A verdadeira cozinha brasileira está no quilão

A essência da comida brasileira não está na vanguarda de tons amazônicos de Alex Atala. Não está nos resgate etnográfico das pesquisadoras Mara Salles e Ana Luiza Trajano. Tampouco está no trivial cangaceiro do sertão do Seridó, de Rodrigo Levino.

A alma da cozinha brasileira está no restaurante por quilo.

Ou restaurante a quilo, se você preferir. O cacófato é inevitável.

Num país normal, o conceito de “comida típica” é claro e evidente: entre em qualquer restaurante despretensioso, com serviço de mesa, para comer o que os locais comem.

É assim na Itália, na França, no Japão, na Argentina.

O Brasil não é um país normal. O Brasil é uma perua Kombi velha que se mantém rodando graças a uma combinação de fita crepe, massa epóxi e a velha certeza de que tudo vai terminar bem –desde que outra pessoa cuide do estrago quando der errado.

Enquanto as massas nos trens se entopem de salgadinho Fofura, os chefs se ocupam de uma imagem romântica da nossa cultura alimentar. De algo que, se ainda não foi extinto, está sob forte ameaça.

Nada, nadíssima contra isso. Precisamos de heróis como Janaina Rueda, Rodrigo Oliveira e Marcelo Correa Bastos para preservar a tradição moribunda.

Língua ensopada, sarapatel, camarão com chuchu, arroz de suã, rabada, dobradinha, baião-de-dois, virado à paulista, moqueca, angu, cuscuz de sardinha, mungunzá, carreteiro, tropeiro, tacacá, quibebe, isso tudo está virando comida de restaurante.

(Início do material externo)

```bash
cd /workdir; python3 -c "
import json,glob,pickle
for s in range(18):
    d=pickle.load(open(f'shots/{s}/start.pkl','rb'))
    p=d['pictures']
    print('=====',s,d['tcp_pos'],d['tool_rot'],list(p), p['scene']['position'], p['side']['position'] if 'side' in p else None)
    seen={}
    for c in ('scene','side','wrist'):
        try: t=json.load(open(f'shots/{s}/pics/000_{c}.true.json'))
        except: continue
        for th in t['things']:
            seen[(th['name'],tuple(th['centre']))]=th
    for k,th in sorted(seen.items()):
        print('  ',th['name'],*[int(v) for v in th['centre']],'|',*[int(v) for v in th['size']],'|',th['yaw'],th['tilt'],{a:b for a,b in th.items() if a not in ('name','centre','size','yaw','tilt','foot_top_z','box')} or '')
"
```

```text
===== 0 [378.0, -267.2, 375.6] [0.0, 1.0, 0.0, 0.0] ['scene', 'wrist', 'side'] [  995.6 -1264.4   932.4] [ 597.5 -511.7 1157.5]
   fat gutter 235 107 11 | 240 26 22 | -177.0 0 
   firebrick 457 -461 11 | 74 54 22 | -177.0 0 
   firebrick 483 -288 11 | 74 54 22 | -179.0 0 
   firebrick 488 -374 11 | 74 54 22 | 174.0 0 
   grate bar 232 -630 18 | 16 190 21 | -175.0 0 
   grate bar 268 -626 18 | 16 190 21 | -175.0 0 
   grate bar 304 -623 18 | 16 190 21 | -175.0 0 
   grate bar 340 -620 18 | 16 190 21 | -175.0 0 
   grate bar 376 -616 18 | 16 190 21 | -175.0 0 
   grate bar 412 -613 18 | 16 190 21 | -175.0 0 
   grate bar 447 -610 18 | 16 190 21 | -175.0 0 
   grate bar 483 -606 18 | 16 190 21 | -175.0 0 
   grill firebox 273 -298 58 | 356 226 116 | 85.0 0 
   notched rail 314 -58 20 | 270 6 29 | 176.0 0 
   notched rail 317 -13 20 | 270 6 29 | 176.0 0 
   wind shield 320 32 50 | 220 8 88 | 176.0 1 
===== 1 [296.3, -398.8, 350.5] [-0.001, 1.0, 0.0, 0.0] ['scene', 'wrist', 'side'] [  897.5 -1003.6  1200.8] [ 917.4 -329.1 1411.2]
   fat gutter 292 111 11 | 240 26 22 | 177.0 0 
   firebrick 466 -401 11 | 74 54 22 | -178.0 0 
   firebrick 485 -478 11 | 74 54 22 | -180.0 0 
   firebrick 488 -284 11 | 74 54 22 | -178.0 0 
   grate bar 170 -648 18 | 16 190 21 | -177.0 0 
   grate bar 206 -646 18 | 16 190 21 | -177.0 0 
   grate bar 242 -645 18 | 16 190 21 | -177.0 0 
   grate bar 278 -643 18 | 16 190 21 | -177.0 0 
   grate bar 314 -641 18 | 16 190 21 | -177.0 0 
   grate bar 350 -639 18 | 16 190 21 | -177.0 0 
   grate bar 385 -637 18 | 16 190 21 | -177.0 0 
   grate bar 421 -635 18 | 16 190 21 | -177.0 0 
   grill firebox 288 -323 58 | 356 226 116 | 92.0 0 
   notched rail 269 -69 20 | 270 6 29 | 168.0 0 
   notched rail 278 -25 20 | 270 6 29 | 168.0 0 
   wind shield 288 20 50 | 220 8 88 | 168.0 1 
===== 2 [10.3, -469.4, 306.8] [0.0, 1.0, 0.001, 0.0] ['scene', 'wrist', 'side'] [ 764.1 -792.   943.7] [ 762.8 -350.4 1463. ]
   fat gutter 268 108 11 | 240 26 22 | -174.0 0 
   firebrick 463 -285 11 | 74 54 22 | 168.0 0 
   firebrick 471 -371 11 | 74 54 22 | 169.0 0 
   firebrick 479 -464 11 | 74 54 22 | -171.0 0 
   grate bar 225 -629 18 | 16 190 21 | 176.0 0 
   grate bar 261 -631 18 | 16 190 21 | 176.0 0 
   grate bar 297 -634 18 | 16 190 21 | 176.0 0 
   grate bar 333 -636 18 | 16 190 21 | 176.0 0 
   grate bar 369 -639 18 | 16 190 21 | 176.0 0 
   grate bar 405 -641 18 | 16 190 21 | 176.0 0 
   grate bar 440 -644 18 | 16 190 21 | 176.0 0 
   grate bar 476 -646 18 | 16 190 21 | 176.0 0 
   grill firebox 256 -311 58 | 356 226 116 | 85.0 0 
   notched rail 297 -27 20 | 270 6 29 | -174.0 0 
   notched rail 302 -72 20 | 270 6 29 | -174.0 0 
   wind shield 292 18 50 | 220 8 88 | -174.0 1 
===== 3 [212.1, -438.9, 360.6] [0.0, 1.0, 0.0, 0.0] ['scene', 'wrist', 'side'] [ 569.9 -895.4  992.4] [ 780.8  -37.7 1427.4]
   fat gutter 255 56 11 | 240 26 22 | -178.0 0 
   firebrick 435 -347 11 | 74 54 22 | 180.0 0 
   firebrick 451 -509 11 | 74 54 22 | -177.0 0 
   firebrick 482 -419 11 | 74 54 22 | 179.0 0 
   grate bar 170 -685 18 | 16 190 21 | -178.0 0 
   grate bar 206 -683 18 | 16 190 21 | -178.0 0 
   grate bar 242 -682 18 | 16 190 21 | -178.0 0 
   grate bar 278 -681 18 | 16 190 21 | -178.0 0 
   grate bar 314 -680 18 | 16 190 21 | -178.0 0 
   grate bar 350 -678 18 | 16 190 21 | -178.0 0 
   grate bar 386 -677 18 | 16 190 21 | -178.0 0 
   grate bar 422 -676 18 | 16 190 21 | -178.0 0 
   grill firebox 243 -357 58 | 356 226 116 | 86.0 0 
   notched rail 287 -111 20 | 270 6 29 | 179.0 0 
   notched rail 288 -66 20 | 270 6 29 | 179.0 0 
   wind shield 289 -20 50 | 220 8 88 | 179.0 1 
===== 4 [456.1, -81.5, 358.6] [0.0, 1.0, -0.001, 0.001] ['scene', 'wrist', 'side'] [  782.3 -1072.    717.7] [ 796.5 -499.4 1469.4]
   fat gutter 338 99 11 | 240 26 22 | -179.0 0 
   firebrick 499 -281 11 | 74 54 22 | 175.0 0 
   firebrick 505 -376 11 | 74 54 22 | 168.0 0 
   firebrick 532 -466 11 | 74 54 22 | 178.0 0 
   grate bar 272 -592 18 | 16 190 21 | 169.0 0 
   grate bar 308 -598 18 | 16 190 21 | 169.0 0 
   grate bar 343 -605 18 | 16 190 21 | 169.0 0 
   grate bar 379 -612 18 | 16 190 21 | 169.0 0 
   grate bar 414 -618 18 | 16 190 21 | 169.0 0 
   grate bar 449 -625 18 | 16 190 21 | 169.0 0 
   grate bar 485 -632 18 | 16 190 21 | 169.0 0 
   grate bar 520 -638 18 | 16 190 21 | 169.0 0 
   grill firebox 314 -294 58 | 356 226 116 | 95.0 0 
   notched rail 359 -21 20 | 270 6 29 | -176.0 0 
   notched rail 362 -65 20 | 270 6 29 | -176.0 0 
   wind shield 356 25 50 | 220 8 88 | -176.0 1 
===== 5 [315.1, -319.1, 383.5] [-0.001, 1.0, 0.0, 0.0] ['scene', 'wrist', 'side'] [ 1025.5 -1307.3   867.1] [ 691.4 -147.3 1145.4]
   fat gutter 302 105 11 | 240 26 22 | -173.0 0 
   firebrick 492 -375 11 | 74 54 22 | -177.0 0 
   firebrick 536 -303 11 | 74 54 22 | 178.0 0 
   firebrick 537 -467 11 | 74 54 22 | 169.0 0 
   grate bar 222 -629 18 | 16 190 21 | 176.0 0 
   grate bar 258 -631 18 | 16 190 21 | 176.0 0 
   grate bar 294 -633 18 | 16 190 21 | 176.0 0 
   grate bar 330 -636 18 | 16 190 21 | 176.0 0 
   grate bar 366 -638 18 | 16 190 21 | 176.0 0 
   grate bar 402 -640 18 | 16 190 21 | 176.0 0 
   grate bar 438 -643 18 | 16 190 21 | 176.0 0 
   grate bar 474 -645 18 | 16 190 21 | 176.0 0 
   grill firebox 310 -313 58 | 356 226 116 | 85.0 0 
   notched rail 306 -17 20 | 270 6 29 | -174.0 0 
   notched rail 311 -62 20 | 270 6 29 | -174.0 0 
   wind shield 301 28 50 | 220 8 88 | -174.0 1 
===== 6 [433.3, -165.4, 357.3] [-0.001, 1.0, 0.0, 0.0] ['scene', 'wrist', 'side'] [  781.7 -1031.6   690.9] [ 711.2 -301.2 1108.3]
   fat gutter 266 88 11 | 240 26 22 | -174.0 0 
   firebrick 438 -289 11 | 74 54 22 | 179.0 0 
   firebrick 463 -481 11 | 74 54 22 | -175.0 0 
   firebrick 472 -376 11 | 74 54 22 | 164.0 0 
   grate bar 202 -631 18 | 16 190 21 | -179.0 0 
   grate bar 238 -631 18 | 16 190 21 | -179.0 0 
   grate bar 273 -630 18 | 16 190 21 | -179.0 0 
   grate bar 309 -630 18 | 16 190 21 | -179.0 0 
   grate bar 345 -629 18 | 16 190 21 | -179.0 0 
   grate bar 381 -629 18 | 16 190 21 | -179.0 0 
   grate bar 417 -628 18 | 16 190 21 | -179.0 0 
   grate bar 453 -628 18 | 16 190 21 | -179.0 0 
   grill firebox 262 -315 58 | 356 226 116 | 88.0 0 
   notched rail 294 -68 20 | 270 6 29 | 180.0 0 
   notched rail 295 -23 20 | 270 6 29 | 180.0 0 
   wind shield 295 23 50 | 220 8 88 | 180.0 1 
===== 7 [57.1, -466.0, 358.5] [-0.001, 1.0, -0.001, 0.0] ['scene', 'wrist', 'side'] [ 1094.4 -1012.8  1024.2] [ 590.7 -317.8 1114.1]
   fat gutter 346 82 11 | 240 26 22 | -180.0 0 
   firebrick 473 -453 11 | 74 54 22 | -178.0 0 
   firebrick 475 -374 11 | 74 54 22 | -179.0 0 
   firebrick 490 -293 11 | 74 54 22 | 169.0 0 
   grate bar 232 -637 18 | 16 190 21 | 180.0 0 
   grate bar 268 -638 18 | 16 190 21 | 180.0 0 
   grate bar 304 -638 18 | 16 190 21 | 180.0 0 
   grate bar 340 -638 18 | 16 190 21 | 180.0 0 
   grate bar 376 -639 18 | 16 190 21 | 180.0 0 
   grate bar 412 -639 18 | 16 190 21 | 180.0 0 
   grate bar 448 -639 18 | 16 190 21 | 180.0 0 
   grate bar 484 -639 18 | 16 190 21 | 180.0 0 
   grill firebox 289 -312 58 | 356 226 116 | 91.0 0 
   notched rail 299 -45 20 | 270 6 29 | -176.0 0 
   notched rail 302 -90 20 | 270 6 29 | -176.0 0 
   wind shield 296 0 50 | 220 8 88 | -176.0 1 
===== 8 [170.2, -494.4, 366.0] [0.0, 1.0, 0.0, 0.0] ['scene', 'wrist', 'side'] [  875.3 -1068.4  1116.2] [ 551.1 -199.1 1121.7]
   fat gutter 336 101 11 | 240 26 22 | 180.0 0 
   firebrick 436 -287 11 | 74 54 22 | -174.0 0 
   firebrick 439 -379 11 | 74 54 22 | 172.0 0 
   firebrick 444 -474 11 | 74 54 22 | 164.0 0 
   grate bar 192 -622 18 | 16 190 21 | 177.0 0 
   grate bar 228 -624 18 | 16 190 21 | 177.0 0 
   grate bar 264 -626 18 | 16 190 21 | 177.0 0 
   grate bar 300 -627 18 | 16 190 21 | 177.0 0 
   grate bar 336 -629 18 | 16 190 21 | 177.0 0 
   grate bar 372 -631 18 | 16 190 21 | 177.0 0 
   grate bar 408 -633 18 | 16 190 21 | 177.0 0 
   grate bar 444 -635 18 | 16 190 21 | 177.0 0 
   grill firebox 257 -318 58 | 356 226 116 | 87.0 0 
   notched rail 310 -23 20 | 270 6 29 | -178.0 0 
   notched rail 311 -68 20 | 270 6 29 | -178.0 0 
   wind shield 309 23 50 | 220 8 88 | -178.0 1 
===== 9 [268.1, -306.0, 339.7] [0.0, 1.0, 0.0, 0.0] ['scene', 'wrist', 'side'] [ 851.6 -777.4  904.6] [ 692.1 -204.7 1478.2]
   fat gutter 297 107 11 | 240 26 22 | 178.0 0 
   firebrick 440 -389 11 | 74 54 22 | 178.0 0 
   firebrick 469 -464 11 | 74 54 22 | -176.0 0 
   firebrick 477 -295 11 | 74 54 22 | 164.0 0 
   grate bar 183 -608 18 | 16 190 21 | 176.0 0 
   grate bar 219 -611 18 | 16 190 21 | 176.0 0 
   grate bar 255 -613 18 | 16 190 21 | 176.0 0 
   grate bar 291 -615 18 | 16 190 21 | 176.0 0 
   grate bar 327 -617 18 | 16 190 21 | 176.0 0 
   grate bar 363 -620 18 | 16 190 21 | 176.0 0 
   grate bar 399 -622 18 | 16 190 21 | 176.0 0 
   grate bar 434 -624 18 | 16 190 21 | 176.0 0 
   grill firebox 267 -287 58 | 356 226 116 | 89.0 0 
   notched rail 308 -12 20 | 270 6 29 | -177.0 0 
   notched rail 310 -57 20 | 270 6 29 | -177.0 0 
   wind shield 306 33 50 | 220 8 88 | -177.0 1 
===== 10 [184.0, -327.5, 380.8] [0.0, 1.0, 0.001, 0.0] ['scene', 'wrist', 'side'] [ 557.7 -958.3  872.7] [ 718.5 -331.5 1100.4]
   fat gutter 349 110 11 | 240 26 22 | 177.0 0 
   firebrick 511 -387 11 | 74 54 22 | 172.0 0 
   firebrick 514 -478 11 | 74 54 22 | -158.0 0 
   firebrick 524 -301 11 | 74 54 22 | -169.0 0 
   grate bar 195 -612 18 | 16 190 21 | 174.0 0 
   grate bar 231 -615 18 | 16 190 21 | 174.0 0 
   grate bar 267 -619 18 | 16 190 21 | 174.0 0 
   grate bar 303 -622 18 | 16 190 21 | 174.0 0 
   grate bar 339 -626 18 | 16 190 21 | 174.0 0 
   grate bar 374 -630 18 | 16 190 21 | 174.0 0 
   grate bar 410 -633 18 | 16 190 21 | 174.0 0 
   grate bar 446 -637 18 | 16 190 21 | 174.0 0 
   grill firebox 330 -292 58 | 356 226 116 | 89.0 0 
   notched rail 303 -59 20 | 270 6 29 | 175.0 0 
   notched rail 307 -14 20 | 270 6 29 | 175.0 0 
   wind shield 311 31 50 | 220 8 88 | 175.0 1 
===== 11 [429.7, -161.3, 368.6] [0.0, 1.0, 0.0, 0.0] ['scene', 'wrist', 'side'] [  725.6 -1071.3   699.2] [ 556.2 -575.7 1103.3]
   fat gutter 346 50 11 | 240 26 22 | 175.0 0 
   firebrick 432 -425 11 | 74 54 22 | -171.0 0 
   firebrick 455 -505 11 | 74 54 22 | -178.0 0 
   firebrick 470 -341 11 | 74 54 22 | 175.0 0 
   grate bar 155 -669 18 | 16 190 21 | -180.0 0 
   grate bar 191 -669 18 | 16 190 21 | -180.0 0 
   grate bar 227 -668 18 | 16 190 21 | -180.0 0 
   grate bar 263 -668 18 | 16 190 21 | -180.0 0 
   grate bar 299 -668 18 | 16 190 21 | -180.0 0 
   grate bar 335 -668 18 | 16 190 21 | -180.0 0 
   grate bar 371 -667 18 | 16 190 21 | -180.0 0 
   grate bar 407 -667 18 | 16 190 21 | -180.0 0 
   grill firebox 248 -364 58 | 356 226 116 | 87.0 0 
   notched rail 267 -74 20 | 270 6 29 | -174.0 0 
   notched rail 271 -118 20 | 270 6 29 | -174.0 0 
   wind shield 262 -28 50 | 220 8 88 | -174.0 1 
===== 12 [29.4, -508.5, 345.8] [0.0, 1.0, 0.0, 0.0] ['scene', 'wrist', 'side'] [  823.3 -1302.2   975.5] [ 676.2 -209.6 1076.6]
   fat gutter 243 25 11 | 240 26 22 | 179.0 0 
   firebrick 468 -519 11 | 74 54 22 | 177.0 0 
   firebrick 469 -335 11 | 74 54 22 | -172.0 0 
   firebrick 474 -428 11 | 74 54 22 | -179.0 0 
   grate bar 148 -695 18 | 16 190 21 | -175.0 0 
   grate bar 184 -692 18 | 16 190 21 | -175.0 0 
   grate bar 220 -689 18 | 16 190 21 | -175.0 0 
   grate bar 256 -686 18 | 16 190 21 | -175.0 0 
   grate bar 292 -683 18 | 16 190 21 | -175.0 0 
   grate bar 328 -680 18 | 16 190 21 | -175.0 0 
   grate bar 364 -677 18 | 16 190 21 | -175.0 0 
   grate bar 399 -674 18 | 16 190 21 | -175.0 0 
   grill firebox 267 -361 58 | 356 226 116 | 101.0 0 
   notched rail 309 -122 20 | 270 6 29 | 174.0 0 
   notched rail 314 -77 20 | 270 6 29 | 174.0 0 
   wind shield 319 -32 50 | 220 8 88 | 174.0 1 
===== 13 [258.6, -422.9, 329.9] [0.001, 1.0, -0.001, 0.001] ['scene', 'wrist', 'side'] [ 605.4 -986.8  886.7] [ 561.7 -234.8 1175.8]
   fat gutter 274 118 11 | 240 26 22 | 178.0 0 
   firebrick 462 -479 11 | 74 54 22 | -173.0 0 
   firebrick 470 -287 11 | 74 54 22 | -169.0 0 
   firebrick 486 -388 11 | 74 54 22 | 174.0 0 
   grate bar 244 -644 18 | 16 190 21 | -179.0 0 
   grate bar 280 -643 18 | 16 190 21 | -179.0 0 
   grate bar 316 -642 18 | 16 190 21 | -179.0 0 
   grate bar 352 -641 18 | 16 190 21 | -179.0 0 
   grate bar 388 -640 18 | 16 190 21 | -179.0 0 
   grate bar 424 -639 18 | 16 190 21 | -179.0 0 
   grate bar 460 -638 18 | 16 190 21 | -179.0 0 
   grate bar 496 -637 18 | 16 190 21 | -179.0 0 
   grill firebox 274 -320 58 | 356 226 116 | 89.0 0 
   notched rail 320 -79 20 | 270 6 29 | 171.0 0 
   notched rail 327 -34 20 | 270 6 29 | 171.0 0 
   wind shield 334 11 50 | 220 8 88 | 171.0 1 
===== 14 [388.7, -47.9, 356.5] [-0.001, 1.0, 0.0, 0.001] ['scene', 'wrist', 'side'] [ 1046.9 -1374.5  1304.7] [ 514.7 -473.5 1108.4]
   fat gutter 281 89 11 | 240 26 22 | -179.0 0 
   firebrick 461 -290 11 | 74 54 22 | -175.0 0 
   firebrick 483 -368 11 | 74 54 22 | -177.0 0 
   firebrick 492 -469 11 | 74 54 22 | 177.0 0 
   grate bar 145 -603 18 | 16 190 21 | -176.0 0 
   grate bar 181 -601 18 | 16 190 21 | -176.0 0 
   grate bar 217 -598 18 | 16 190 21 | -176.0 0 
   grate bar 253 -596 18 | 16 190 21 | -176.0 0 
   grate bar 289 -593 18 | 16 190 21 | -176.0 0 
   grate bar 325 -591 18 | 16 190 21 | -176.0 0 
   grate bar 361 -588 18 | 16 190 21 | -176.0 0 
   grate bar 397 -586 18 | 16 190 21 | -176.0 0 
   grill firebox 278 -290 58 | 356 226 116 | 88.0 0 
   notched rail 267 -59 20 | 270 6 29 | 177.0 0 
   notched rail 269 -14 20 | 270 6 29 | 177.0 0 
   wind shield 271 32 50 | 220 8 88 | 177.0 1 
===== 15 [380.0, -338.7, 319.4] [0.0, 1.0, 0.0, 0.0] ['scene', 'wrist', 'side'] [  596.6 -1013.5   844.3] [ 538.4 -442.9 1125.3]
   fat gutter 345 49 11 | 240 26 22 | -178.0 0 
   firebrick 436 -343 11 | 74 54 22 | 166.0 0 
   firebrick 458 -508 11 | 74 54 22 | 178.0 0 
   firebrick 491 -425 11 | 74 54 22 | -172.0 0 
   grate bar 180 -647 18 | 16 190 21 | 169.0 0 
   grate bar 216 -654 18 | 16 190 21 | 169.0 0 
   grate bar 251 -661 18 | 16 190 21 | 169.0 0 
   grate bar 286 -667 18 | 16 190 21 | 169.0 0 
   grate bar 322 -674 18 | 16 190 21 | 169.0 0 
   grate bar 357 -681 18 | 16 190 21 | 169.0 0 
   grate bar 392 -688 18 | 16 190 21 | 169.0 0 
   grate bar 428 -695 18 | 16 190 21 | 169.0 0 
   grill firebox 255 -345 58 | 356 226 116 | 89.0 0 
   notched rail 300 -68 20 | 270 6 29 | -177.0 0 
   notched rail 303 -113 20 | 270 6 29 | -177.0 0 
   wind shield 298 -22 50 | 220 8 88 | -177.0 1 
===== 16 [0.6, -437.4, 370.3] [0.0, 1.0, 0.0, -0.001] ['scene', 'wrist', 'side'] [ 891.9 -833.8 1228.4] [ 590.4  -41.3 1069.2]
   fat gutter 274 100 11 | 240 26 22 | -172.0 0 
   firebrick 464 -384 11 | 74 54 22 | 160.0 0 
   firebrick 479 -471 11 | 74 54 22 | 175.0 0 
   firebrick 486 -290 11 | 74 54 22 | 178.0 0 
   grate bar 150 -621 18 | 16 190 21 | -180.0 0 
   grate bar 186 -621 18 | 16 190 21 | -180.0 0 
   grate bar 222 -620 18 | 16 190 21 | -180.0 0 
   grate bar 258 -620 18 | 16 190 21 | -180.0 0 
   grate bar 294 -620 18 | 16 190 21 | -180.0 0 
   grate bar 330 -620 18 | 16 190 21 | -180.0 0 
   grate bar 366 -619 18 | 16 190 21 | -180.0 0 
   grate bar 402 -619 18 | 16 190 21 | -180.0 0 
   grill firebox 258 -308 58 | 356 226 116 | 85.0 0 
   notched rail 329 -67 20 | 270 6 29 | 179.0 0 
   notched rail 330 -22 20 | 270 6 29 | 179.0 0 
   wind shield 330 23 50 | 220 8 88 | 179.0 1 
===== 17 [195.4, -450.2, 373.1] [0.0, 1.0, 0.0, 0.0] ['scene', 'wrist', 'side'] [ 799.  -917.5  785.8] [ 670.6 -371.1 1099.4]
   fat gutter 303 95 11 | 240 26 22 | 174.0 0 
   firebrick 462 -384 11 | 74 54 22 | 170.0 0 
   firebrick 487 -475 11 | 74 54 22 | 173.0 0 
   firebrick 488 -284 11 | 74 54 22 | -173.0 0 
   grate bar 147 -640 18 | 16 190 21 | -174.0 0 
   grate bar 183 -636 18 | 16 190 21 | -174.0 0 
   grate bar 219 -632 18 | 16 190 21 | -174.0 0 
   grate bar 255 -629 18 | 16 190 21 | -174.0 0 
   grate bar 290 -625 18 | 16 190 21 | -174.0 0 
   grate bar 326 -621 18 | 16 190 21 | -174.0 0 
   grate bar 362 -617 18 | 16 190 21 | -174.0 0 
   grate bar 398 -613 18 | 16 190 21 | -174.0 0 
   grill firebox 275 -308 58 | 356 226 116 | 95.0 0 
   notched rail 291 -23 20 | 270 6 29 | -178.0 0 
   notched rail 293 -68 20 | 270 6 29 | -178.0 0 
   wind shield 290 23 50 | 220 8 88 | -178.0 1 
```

Cada vez menos o brasileiro se mete a besta de cozinhar coisas assim em casa.

A cozinha caseira agoniza porque foram-se o tempo e as habilidades. Poucos ainda têm mão-de-obra doméstica cativa. A refeição colonial cedeu lugar ao restaurante por quilo –o brasileiro não abre mão de misturar, no mesmo prato, o conteúdo de várias panelas.

É lá que o sr. Brasilino come:

Estrogonofe de frango, conchas de macarrão aos quatro queijos, arroz de forno, parmegianas de qualquer material, salada de quinoa, rúcula com tomate seco, batata smile, sushi de pepino e de manga, molho golf, ovo de codorna, couve-flor empanada, lasanha com presunto e carne moída, costelinha ao barbecue, batata-palha industrial, sal rosa, bolinho de arroz, quindão, pavê de bolacha maisena e um Sonho de Valsa com o cafezinho.

Goste ou não, esta é a dieta do brasileiro urbano médio. Ela funde a tentativa de ser cosmopolita com uma visão distorcida da alimentação tradicional.

A culinária real do quilão conversa muito pouco com a gastronomia idealizada dos chefs. A exemplo de quase tudo por aqui, o meio-termo é um vasto espaço vazio. Haja fita crepe para construir essa ponte.